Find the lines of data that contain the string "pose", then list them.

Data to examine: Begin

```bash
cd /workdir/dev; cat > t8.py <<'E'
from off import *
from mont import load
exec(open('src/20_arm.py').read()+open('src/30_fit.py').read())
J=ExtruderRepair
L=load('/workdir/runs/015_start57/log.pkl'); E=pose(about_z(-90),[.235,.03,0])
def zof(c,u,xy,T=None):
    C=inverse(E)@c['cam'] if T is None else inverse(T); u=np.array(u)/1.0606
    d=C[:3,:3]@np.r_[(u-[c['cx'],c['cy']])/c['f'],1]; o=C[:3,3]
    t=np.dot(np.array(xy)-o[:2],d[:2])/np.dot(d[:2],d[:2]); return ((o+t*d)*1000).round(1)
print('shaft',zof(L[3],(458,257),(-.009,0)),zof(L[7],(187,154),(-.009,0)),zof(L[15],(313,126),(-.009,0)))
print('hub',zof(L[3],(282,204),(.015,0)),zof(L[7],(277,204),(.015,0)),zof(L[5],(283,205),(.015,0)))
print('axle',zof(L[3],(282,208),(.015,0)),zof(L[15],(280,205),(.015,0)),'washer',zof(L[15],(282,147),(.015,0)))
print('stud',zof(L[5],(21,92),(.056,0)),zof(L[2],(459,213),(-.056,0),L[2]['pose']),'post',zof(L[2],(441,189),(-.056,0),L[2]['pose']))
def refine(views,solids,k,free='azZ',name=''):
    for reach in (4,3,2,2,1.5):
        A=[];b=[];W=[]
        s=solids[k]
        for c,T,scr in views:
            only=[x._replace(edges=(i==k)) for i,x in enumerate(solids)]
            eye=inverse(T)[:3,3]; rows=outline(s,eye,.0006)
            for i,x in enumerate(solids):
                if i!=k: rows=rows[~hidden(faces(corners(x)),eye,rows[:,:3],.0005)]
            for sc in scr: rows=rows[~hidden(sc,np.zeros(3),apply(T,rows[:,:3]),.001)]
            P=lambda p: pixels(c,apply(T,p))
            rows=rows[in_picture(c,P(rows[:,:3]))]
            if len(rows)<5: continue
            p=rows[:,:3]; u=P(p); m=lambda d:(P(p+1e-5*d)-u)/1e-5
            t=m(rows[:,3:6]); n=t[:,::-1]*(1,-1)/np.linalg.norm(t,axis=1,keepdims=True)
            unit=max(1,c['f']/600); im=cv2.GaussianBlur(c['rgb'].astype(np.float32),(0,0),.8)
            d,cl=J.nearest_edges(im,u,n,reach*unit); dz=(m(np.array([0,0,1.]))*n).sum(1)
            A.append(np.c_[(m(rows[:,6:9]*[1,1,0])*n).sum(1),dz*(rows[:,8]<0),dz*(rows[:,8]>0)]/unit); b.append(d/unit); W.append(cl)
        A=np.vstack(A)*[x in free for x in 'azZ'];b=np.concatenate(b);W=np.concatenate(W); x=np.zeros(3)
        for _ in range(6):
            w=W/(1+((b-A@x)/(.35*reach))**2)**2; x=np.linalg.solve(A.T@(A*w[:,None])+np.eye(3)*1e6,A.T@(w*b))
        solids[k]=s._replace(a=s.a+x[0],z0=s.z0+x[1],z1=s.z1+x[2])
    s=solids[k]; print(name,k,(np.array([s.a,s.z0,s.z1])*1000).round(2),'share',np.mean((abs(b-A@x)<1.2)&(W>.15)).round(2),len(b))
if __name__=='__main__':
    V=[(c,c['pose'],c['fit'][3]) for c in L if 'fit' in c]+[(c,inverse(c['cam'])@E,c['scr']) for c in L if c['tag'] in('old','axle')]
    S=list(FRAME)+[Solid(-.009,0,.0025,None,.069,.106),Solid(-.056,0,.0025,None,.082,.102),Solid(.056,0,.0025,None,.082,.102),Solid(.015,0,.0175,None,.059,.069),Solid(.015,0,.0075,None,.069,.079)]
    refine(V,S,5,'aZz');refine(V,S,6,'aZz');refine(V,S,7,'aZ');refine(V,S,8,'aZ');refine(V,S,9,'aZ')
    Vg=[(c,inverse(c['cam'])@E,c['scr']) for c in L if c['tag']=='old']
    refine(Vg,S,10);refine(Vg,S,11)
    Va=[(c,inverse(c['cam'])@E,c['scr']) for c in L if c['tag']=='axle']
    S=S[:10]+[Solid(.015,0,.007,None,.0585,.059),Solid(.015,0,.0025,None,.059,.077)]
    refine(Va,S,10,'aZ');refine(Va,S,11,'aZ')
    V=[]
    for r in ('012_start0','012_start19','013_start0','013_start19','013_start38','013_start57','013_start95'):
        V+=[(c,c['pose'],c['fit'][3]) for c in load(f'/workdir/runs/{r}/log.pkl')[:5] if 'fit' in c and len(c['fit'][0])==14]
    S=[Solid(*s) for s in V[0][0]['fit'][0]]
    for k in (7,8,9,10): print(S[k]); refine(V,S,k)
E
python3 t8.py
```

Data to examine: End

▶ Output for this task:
L=load('/workdir/runs/015_start57/log.pkl'); E=pose(about_z(-90),[.235,.03,0])
print('stud',zof(L[5],(21,92),(.056,0)),zof(L[2],(459,213),(-.056,0),L[2]['pose']),'post',zof(L[2],(441,189),(-.056,0),L[2]['pose']))
    V=[(c,c['pose'],c['fit'][3]) for c in L if 'fit' in c]+[(c,inverse(c['cam'])@E,c['scr']) for c in L if c['tag'] in('old','axle')]
        V+=[(c,c['pose'],c['fit'][3]) for c in load(f'/workdir/runs/{r}/log.pkl')[:5] if 'fit' in c and len(c['fit'][0])==14]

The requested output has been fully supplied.